Eu tinha, muito tempo faz, um colega de trabalho chamado Luís. Ele era politizado, partidário do PT e do Lula. Naquele tempo o Lula ainda não chegara à presidência e nós amargávamos o Fernando Henrique Cardoso. Eu era, sempre fui, contra o Lula e contra a esquerda (inclusive contra a esquerda liberal representada pelo FHC). Sempre fui conservador. E, claro, disse ao Luís o que pensava do Lula e suas posições.

Passou-se o tempo. Luís se aposentou bem na minha frente, por ser mais velho. Um belo dia eu o reencontrei. Estava bastante desiludido com o Lula, cujo desgoverno tanto prejudicou o povo brasileiro, inclusive com a monstruosa corrupção. E aí o Luís saiu-se com essa:

“Miguel, você tinha razão quando dizia que o Lula é da direita.”

Caí das nuvens! É claro que eu jamais falei uma asneira dessas. Fiquei meio indignado com o meu amigo. Não sou um desses protagonistas-narradores de contos e romances policiais e, portanto, não posso me lembrar palavra por palavra o que falei, mas a substância foi essa:

“Não, Luís, você está enganado! Eu nunca disse que o Lula é da direita! Ele é da esquerda mesmo, é claro que ele é esquerdista! O que eu disse foi outra coisa: eu disse que o Fernando Henrique é da esquerda!

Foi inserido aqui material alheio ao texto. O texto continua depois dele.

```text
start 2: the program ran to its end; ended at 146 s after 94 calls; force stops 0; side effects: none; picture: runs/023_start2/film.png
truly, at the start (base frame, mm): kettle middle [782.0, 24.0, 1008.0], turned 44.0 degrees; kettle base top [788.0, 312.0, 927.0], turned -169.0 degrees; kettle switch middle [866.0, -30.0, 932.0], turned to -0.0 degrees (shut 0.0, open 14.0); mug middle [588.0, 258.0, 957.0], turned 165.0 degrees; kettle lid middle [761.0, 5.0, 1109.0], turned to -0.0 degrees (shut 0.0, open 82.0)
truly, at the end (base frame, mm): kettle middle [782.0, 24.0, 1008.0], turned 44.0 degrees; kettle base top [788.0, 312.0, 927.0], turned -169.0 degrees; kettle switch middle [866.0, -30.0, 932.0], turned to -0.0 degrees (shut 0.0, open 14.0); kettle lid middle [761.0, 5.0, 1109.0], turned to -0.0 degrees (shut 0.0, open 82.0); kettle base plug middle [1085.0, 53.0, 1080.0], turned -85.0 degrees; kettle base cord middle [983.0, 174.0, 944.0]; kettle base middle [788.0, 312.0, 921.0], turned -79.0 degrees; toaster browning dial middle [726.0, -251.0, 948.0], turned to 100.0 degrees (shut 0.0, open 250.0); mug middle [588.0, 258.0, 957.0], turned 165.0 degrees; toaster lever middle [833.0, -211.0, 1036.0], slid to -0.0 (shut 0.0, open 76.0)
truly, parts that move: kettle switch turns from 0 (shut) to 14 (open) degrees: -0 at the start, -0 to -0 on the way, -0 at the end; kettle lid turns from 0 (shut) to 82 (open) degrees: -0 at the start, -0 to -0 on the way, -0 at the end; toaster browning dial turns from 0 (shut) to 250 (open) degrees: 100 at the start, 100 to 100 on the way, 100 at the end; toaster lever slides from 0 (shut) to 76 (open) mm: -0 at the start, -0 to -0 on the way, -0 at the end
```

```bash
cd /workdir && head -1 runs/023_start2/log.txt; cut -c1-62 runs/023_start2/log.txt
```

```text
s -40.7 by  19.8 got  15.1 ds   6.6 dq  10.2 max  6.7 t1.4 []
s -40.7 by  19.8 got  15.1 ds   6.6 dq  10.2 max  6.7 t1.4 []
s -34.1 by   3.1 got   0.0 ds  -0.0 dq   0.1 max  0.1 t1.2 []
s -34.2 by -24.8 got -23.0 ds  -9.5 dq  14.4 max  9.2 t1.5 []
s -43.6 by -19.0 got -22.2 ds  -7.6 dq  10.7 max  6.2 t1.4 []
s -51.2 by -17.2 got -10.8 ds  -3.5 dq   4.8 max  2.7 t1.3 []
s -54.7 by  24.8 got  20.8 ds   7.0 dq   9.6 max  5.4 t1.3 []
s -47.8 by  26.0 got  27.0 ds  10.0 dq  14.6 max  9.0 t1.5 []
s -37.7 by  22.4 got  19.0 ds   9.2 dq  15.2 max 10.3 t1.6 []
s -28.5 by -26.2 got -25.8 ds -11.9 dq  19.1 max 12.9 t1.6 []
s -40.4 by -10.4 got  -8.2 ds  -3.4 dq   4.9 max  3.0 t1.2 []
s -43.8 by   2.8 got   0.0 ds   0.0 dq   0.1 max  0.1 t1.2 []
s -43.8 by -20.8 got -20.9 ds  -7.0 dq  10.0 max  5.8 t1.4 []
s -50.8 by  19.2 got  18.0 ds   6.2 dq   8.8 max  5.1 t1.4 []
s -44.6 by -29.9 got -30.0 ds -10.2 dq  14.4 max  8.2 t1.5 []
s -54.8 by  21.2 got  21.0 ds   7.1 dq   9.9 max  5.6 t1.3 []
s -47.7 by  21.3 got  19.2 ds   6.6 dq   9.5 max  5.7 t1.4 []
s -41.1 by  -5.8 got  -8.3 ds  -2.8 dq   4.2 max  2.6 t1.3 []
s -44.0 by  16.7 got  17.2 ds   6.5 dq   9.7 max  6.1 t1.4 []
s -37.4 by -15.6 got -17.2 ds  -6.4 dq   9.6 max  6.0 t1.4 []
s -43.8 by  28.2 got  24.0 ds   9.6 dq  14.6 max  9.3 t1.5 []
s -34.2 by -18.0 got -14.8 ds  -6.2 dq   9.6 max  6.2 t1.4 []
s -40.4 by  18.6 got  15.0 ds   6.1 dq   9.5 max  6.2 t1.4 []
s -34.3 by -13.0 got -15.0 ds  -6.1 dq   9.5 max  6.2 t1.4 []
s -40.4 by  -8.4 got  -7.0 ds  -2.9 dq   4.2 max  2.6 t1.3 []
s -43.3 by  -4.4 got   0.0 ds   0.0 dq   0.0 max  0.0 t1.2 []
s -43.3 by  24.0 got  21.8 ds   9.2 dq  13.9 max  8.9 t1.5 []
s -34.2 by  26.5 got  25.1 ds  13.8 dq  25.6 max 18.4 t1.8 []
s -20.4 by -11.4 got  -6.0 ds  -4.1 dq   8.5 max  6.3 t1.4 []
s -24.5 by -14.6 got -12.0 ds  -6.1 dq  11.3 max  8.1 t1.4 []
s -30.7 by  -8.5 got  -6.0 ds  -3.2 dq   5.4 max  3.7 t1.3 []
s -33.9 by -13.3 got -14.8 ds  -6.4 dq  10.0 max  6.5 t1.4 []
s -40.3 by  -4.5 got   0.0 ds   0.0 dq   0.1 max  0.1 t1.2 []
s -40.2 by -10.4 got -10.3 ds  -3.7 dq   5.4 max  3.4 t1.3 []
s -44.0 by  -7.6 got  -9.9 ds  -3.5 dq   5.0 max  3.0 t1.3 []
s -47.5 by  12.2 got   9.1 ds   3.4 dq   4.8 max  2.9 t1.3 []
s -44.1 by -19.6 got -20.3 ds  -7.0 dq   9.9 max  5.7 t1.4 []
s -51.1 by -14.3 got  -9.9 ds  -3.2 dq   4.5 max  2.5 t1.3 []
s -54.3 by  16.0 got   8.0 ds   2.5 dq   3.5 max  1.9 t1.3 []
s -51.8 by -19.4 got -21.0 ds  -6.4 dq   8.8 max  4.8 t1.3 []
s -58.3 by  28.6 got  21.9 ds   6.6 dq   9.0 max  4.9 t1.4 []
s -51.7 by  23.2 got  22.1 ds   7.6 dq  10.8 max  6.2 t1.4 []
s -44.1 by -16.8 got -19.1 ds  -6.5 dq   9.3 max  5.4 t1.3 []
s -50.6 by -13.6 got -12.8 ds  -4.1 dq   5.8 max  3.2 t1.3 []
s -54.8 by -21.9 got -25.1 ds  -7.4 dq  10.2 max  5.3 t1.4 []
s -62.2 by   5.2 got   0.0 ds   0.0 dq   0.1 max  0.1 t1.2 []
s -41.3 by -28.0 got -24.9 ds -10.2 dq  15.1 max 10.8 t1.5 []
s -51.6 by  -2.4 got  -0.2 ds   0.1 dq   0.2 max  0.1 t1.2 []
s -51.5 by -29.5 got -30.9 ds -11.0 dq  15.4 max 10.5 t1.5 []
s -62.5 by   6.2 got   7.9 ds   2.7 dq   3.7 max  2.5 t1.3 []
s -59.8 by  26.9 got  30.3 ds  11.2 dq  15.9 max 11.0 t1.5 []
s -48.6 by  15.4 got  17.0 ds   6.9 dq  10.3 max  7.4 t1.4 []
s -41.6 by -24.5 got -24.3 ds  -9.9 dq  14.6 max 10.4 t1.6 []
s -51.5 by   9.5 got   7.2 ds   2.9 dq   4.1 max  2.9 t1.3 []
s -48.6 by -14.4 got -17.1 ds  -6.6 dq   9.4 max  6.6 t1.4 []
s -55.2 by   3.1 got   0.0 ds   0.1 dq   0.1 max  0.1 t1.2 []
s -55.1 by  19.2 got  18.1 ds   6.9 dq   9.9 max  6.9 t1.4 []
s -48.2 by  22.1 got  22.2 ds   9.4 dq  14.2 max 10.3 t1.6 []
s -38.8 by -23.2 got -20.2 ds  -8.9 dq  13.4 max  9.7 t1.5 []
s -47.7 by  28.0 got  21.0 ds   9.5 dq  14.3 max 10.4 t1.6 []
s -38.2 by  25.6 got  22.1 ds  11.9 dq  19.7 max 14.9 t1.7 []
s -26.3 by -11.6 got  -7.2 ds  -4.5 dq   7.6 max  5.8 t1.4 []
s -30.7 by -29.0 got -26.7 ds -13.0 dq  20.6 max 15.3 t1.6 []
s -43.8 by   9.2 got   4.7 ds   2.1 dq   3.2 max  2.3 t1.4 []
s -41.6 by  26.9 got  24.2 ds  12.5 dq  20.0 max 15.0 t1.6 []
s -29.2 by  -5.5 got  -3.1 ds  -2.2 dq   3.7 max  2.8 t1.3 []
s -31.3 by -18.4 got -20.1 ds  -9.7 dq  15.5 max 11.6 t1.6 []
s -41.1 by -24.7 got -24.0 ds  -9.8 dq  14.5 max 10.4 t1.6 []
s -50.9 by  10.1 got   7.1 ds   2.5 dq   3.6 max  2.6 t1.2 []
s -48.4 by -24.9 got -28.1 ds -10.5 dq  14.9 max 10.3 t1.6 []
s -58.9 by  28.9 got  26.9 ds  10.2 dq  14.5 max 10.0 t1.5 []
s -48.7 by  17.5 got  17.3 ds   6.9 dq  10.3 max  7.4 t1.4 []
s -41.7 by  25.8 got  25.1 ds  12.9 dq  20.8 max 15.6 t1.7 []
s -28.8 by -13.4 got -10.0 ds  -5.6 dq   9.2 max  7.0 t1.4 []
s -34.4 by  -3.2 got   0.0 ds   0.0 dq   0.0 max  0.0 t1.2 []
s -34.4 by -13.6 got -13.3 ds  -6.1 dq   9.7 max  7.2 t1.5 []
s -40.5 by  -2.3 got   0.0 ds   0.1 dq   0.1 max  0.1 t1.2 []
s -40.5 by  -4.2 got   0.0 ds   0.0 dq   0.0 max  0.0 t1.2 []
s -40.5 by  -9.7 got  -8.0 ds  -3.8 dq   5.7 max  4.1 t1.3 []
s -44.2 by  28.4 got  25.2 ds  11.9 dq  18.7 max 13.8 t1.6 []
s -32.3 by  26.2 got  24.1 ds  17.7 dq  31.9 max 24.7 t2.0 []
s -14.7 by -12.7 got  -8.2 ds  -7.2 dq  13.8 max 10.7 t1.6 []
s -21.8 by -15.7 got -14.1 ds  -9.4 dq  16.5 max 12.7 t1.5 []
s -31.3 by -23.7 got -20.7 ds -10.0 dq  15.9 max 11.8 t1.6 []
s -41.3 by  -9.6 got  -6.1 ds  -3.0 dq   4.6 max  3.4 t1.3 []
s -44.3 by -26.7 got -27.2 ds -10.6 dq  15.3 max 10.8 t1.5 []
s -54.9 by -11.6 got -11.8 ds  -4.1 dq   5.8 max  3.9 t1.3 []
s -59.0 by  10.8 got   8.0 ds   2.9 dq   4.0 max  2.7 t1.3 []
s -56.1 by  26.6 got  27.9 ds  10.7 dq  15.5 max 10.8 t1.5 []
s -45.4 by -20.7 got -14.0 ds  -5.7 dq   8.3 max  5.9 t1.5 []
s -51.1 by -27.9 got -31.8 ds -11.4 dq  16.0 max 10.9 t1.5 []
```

Aliás os dois são amigos! Para mim a esquerda não é coisa boa. Entenda bem: quando eu chamo alguém de esquerdista, não estou elogiando. Estou xingando!”

Acho que dessa vez ele entendeu.

Mas por que será que ele entendeu ao contrário o que eu disse? Imagino que a explicação seja essa: na hora ele entendeu é claro, porque eu não falo grego, mas com o tempo a sua cabeça trocou as bolas. E isso porque o Luís, como tantos brasileiros, atingido pela lavagem cerebral desenvolvida pelos petistas, ficou relacionando em sua mente a esquerda com a defesa dos direitos humanos e a direita com o seu espezinhamento. Assim, se eu falava contra o Lula, só podia significar que eu acusava o Lula de ser da direita. E por ter se decepcionado com o Lula, diante das safadezas do governo petista, só podia concluir que o Lula era da direita. Como se a esquerda não pudesse ter a sua corrupção e mesmo em altíssimo grau. Ou como se a esquerda fosse santa.

Ora vejam até que ponto chega o maniqueísmo da política, prejudicando até o raciocínio de pessoas inteligentes!

Devemos sempre praticar a hermenêutica, a lógica, para entender os acontecimentos e buscar nunca distorcer o que as outras pessoas efetivamente falam. E não podemos ser tão crédulos em relação a boatos e notícias falsas. No caso do papa, ele fala constantemente no demônio, para nos alertar. E isso ninguém me disse que ele disse, eu assisti diversas vezes em seus pronunciamentos pela televisão. Seria muito estranho se ele acreditasse na existência do demônio e não na do inferno.

Mas isso é para outra discussão.

Rio de Janeiro, 5 de abril de 2018.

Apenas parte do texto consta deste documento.